New Tax Treaty signed

A new tax treaty between Norway and the United Kingdom was signed in HM Treasury 14 March 2013 by Ambassador Kim Traavik and Exchequer Secretary to the Treasury David Gauke MP on behalf of their respective Governments.

The agreement  is expected to enter into force in 2013 and take effect from the tax year 2014. The agreement will supersedes the current treaty from 2001. Since then, the OECD model treaty has changed on several key points that are now taken up in the new treaty. These include:

• The UK does not have wealth tax or capital tax. Since capital thus will not be subject to double taxation, the new agreement does not cover wealth taxes.

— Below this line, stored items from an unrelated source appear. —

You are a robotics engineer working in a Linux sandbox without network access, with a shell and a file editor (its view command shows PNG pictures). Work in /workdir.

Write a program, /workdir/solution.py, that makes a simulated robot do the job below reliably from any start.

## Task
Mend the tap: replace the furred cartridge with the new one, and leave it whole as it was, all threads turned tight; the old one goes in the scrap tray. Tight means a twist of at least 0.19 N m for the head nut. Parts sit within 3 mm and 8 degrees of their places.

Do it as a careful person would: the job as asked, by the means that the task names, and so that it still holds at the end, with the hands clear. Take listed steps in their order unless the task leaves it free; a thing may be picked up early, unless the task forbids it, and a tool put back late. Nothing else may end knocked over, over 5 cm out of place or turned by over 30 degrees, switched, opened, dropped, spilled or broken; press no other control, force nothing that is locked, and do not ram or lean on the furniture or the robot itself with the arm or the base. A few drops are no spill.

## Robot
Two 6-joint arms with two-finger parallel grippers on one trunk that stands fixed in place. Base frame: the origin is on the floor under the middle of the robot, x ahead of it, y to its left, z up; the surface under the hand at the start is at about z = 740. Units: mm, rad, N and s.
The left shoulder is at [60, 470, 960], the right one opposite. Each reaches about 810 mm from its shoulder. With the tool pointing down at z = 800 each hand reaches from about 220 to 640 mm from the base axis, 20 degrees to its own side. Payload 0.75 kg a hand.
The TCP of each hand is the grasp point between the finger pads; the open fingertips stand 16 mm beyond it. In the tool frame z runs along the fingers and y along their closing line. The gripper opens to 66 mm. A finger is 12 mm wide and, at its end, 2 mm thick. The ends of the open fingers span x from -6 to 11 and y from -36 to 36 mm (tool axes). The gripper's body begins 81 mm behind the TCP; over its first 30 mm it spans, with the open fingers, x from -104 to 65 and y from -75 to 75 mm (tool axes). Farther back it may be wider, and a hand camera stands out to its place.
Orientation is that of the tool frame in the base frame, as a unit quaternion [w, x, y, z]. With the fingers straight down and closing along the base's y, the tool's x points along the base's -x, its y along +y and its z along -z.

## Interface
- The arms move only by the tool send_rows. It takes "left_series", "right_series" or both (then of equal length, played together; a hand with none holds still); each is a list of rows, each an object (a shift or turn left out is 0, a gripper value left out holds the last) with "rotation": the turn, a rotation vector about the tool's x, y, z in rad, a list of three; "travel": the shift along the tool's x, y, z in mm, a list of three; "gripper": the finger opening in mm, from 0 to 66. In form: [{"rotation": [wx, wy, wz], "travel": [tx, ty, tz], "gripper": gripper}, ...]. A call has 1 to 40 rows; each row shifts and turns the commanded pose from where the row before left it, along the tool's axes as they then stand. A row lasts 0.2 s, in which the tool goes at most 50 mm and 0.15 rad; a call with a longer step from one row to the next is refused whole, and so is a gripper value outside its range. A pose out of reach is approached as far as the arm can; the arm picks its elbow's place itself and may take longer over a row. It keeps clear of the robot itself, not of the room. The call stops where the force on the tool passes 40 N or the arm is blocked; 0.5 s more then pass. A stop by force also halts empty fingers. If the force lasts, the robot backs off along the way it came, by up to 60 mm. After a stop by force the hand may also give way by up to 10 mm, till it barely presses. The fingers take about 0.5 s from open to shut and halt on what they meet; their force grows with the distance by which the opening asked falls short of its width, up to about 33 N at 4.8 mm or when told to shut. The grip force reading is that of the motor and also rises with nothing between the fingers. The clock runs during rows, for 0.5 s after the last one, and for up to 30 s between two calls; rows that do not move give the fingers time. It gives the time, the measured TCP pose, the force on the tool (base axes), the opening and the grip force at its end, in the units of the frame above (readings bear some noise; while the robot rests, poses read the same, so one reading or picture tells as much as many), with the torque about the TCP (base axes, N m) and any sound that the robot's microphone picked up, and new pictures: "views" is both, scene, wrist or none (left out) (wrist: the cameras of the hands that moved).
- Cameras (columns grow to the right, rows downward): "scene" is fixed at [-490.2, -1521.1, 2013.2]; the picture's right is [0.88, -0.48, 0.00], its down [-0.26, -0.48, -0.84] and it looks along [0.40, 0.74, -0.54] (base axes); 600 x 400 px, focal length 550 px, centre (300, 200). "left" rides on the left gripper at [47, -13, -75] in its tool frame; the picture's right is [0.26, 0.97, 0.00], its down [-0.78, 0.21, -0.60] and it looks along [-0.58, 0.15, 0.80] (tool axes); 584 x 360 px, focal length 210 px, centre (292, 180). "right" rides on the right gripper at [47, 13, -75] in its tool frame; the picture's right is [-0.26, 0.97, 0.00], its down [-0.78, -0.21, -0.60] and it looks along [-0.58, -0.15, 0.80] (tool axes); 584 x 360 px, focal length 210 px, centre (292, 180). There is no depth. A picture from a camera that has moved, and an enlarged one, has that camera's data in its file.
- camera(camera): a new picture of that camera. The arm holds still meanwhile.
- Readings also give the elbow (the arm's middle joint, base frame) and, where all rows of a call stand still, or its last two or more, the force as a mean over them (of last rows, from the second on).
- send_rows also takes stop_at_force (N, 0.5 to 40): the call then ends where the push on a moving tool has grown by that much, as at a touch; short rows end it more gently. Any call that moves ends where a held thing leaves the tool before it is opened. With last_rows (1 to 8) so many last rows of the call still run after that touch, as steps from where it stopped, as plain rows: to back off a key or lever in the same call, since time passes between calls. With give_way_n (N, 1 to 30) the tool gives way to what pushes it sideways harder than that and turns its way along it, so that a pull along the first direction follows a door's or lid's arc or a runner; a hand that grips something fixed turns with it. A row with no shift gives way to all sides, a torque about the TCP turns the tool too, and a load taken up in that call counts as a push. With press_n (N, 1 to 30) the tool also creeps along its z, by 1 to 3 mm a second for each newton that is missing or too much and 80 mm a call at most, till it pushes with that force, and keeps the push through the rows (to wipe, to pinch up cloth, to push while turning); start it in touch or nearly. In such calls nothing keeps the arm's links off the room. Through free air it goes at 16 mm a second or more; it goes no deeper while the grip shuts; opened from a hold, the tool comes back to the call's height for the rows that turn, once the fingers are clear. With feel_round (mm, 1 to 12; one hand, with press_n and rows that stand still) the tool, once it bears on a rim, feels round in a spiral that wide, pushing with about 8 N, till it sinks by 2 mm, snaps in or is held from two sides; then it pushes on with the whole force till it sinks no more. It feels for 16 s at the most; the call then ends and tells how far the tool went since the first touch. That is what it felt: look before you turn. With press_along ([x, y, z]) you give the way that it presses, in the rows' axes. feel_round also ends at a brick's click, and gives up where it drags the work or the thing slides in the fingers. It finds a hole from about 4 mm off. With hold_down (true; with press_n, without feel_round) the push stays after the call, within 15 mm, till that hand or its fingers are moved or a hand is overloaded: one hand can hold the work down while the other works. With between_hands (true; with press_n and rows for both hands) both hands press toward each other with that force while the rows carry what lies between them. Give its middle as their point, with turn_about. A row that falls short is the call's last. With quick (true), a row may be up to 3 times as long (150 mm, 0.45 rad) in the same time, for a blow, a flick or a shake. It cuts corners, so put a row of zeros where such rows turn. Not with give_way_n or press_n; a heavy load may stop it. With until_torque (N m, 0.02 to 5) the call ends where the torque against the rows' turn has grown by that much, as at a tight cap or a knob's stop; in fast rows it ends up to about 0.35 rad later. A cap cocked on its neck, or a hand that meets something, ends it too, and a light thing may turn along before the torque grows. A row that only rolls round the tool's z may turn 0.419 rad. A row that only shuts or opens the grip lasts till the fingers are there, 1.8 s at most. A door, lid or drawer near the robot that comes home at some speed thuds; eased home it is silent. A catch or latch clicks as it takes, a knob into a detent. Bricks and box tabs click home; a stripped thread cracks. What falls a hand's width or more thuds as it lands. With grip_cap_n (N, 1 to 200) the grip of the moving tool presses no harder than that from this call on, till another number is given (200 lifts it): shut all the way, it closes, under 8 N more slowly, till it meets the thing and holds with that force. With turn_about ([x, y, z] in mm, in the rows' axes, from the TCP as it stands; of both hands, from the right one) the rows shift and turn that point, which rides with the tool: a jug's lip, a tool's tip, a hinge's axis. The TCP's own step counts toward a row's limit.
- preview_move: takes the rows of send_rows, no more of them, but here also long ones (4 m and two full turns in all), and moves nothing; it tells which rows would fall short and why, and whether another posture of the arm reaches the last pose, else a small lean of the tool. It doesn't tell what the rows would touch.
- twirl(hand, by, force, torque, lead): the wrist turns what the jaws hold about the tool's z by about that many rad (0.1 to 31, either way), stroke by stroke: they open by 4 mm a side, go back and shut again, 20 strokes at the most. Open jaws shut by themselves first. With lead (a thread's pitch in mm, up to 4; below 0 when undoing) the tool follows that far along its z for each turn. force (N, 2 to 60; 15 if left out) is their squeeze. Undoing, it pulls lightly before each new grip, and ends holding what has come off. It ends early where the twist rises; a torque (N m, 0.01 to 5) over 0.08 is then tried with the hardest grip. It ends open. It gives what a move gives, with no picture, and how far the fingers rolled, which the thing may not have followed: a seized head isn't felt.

A consequence of this amendment is that people who, without having emigrated from Norway, establish a connection to the UK that is sufficiently strong for them to be residents there according to tax treaty rules, will still be liable to wealth tax in Norway.

• The OECD model’s Article 7 on income distribution to permanent establishments was changed in 2010. Because headquarters and establishments belong to one single entity, dispositions between a company's headquarters and other holdings have to a limited extent been recognized when determining the establishment's income. The new Article 7 provides that consideration shall be given to such transactions in the same way as transactions between the entity and independent firms.

• The new agreement provides that pensions may be taxed both by the state that pays the pension and by the state in which the pension recipient is a resident. Double taxation is avoided by settling the amount of tax in the providing state against that of the state of residence.

• The article on dispute resolution is complemented by a new provision on arbitration. This provision entails that if the competent authorities have not resolved a dispute within two years or have only solved part of it, the taxpayer may request that the unresolved issues be settled by arbitration.